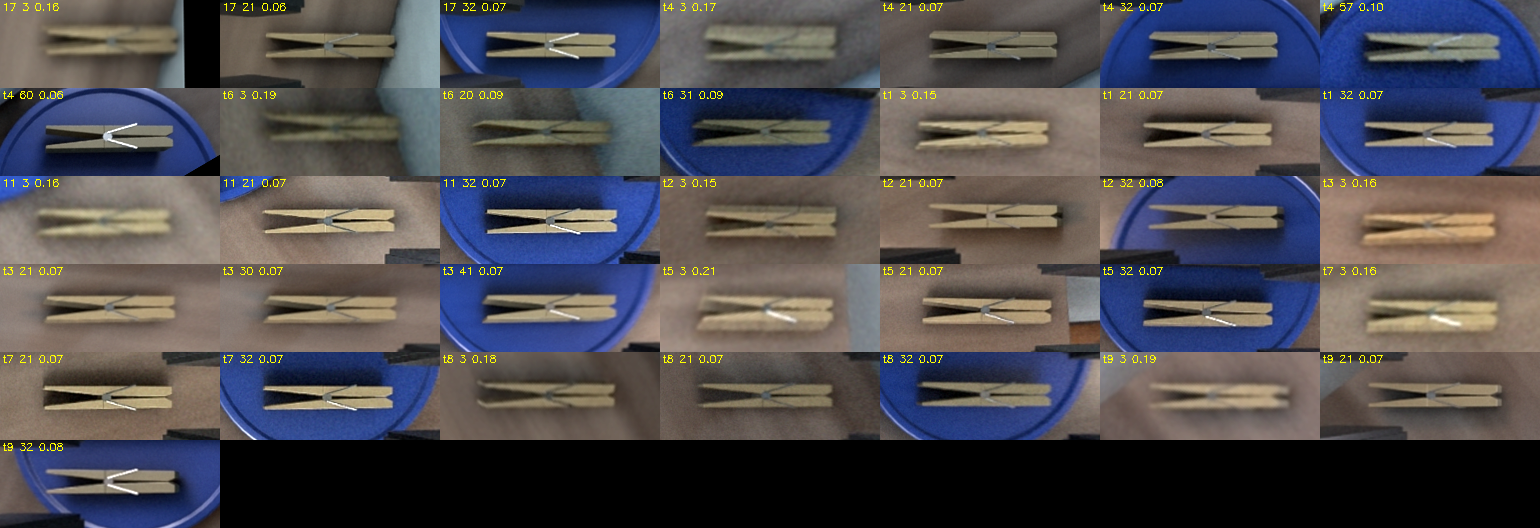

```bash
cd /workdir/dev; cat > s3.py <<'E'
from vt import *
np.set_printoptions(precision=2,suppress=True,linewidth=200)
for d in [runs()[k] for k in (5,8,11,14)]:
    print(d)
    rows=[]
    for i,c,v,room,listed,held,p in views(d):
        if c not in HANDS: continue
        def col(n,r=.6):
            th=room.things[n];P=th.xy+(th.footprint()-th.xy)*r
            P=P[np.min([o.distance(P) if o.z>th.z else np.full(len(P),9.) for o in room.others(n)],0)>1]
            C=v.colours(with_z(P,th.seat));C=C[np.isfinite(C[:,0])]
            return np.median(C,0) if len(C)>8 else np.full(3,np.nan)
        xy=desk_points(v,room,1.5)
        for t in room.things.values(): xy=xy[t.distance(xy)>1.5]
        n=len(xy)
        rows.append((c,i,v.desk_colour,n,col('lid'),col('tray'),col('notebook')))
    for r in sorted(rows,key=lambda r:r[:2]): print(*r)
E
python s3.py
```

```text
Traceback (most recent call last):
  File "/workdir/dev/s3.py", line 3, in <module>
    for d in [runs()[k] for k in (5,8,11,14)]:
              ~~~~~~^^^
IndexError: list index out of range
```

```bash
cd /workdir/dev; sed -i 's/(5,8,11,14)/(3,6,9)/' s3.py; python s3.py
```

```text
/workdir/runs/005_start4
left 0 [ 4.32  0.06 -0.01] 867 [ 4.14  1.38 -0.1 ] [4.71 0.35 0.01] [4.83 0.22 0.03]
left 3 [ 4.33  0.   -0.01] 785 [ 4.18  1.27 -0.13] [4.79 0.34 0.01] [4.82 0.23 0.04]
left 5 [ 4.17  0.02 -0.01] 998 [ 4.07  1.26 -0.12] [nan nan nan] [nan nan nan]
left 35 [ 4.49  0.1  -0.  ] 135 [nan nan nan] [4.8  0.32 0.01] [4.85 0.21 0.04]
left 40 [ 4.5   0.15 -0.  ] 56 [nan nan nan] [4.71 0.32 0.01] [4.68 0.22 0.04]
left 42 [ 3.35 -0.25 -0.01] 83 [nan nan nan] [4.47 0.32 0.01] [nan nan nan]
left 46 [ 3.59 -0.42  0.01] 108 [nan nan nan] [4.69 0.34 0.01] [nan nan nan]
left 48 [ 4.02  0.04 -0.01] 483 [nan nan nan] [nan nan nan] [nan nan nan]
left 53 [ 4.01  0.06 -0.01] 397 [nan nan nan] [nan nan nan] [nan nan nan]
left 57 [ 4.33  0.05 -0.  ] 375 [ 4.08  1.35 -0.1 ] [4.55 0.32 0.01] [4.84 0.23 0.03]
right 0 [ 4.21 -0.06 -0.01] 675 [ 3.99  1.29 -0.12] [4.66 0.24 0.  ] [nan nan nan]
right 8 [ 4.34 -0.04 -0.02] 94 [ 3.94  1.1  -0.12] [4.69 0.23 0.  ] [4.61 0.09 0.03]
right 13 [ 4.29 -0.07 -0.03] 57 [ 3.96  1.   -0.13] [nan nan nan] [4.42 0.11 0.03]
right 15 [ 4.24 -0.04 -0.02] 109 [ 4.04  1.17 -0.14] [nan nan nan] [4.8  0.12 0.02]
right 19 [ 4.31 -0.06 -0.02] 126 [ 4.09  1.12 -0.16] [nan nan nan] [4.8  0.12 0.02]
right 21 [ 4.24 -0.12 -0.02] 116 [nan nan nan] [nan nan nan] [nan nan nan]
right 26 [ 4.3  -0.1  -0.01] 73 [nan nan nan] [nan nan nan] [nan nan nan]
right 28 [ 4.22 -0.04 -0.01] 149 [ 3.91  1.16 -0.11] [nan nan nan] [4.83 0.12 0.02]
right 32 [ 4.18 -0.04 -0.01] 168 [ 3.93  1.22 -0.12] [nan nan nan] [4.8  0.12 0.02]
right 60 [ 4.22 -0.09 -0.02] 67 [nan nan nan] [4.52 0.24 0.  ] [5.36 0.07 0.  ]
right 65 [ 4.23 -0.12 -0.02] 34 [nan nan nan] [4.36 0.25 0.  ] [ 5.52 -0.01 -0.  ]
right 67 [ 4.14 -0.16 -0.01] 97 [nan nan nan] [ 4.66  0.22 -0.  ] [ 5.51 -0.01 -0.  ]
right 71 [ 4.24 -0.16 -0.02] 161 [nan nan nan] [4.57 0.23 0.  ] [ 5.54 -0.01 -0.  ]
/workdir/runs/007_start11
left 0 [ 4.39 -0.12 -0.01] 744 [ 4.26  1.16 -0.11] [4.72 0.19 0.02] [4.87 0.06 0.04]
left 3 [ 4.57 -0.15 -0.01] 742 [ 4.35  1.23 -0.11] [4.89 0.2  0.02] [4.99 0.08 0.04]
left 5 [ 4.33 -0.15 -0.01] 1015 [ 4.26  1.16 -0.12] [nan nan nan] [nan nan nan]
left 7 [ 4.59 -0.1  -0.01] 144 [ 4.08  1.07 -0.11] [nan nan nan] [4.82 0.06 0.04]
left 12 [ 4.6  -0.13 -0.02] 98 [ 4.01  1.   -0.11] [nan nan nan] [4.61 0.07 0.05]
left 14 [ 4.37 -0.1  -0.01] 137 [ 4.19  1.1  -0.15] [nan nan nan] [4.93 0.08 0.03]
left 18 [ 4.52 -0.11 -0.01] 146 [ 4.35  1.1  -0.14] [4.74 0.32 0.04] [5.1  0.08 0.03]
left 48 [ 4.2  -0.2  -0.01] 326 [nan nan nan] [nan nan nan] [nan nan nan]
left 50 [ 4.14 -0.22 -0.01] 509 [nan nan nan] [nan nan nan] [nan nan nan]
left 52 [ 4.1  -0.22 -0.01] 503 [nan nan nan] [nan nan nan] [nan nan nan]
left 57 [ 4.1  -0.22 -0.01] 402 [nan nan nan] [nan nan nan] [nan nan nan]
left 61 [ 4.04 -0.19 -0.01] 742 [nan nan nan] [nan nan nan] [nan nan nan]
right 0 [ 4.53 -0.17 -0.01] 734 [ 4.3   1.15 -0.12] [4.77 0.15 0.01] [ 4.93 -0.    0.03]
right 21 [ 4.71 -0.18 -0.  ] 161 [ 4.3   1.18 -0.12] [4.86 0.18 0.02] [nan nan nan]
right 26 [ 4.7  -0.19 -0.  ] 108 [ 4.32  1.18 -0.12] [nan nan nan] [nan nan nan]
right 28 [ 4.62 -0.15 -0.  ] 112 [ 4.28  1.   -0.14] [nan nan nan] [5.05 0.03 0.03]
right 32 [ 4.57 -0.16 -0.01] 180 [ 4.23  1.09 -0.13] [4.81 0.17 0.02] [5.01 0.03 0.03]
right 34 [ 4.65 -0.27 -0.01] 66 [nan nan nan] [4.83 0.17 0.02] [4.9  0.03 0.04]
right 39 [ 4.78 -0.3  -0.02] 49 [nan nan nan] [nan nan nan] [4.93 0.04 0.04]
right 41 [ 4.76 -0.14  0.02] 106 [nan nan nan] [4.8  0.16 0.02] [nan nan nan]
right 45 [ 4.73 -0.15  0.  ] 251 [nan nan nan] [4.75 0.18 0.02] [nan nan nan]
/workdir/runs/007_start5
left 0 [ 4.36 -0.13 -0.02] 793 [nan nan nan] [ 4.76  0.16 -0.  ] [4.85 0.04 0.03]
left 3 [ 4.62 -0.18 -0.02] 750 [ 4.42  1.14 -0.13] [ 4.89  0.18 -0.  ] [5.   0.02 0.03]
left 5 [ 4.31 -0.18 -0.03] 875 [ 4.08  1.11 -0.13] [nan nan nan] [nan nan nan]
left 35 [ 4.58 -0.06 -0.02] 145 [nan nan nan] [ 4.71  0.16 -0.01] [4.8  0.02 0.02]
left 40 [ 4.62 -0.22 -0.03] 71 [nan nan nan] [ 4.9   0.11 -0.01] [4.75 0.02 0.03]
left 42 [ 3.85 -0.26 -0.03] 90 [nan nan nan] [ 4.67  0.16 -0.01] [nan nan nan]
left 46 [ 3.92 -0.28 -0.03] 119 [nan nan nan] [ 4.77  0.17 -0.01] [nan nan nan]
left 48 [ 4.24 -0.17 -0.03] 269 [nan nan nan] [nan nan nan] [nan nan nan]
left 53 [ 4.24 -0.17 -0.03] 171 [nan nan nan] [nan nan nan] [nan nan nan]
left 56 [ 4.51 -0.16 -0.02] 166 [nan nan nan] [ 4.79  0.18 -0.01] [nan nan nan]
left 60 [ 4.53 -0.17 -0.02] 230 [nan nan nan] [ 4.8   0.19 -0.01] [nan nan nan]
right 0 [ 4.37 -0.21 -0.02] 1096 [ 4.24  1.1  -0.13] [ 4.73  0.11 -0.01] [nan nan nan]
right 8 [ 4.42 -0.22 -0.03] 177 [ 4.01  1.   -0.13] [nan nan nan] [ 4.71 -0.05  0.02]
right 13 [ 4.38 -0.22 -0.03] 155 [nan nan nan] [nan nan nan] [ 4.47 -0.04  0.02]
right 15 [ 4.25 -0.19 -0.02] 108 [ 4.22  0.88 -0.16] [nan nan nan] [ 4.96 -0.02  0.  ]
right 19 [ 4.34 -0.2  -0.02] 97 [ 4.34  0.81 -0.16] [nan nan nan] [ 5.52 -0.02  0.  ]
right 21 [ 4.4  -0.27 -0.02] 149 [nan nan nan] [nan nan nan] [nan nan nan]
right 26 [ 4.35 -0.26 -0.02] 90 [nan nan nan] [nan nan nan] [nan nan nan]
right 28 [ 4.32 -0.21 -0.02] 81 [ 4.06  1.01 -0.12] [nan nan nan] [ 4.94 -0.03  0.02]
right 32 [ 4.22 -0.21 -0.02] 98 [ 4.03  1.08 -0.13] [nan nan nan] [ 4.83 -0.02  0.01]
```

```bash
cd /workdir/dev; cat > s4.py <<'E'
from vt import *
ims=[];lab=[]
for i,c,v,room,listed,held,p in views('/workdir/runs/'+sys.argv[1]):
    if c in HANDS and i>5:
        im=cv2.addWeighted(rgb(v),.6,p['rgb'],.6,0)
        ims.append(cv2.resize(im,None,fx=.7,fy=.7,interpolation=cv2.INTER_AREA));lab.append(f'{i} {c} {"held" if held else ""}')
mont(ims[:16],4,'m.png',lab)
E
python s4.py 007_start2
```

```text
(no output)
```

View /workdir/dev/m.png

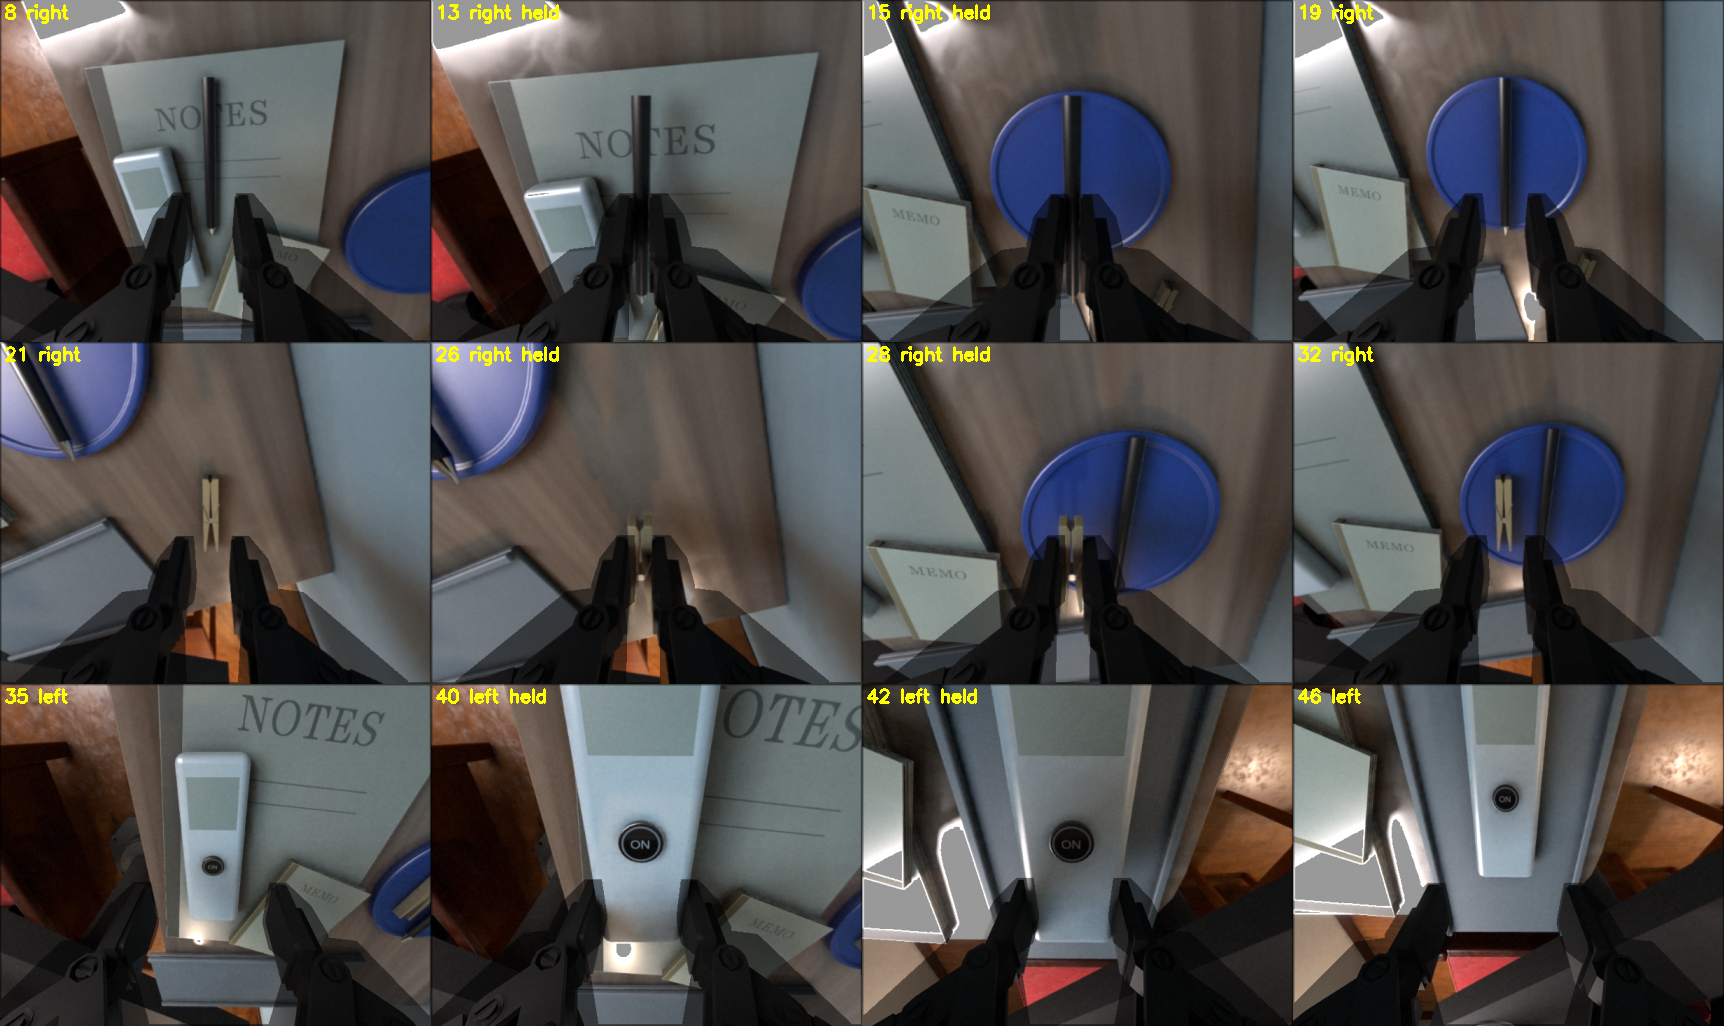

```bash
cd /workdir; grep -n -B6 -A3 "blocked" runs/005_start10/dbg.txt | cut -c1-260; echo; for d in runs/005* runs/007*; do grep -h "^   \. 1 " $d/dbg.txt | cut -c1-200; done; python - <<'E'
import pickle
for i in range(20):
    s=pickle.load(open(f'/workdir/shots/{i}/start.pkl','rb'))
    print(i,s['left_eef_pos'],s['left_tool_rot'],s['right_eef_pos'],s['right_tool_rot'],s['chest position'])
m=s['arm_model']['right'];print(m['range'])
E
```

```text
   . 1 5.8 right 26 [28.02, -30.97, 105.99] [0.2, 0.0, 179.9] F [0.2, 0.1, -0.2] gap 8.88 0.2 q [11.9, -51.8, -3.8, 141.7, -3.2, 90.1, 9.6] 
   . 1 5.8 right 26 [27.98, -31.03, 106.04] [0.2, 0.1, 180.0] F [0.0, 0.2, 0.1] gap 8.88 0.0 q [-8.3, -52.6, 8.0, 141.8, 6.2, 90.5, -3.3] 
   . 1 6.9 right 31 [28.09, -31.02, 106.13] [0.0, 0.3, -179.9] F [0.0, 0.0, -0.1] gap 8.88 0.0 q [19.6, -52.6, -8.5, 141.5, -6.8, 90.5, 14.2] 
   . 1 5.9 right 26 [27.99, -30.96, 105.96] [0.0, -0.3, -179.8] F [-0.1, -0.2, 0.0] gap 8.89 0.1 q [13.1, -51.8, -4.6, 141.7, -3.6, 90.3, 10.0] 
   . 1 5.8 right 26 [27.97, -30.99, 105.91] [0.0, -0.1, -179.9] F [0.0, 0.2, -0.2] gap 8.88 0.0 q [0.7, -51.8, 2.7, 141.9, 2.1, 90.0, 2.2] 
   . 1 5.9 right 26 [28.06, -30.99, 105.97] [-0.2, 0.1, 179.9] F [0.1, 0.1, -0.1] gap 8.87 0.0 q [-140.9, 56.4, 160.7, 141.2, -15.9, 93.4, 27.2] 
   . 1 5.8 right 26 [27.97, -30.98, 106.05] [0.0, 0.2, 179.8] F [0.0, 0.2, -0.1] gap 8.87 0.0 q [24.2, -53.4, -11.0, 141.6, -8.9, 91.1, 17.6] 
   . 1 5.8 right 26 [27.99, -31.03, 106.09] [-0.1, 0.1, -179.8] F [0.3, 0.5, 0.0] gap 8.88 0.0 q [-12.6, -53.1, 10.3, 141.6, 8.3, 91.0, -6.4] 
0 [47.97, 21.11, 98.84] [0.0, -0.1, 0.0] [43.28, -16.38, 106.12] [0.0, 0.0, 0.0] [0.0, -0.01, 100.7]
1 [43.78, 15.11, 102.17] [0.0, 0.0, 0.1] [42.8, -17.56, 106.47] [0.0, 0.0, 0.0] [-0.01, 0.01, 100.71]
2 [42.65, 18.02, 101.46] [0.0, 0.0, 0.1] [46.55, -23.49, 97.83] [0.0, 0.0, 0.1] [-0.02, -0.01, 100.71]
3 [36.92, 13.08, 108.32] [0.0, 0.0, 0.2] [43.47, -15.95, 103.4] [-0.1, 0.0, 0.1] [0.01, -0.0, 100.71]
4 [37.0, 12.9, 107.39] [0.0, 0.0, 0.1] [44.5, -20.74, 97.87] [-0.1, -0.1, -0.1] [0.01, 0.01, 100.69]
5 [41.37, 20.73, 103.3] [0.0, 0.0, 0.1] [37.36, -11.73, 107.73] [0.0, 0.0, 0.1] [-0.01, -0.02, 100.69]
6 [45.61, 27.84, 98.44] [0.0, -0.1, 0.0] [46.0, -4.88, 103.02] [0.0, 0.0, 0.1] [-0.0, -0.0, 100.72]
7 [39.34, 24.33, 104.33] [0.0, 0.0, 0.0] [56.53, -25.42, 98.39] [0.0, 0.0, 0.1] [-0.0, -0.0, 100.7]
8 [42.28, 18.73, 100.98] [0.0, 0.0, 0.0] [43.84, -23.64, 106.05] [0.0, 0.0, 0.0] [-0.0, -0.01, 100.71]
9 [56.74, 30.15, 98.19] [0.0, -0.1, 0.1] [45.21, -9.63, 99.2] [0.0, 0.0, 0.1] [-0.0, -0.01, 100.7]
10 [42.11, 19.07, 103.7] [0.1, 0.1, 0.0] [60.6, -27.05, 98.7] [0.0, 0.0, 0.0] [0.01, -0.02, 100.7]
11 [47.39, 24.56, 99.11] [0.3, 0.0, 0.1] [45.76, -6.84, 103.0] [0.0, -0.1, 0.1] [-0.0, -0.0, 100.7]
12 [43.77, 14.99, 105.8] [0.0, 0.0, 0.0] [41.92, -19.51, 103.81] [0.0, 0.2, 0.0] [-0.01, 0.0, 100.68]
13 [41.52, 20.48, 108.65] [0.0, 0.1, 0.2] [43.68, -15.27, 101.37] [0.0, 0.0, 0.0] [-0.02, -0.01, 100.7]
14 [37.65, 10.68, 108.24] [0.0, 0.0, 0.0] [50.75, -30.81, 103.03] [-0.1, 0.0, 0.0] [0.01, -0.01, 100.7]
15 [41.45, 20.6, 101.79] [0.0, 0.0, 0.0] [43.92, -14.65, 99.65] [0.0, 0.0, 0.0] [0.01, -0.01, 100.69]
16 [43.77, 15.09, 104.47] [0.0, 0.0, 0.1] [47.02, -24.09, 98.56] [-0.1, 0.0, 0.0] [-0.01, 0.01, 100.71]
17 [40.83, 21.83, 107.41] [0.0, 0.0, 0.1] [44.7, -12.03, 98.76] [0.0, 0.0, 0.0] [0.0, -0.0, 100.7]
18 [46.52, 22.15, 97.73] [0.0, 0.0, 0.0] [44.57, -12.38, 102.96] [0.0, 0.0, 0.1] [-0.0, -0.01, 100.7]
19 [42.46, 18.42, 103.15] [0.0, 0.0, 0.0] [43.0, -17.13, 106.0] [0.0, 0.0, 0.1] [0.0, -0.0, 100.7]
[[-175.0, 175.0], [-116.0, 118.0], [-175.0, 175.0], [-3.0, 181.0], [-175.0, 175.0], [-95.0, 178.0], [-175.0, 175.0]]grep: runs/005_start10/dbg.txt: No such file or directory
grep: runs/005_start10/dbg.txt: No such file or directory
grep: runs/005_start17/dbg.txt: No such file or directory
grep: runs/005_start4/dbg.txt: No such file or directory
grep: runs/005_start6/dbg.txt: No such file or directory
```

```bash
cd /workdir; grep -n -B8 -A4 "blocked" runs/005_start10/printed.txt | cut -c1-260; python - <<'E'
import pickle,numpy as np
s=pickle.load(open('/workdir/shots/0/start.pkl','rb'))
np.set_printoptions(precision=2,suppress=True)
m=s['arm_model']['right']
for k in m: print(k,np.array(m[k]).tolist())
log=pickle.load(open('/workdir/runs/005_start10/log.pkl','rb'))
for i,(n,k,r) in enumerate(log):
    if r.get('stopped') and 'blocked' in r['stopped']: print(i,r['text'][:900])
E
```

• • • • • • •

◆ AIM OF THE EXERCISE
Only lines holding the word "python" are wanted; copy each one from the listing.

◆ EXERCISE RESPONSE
python s3.py
cd /workdir/dev; sed -i 's/(5,8,11,14)/(3,6,9)/' s3.py; python s3.py
python s4.py 007_start2
cd /workdir; grep -n -B6 -A3 "blocked" runs/005_start10/dbg.txt | cut -c1-260; echo; for d in runs/005* runs/007*; do grep -h "^   \. 1 " $d/dbg.txt | cut -c1-200; done; python - <<'E'
cd /workdir; grep -n -B8 -A4 "blocked" runs/005_start10/printed.txt | cut -c1-260; python - <<'E'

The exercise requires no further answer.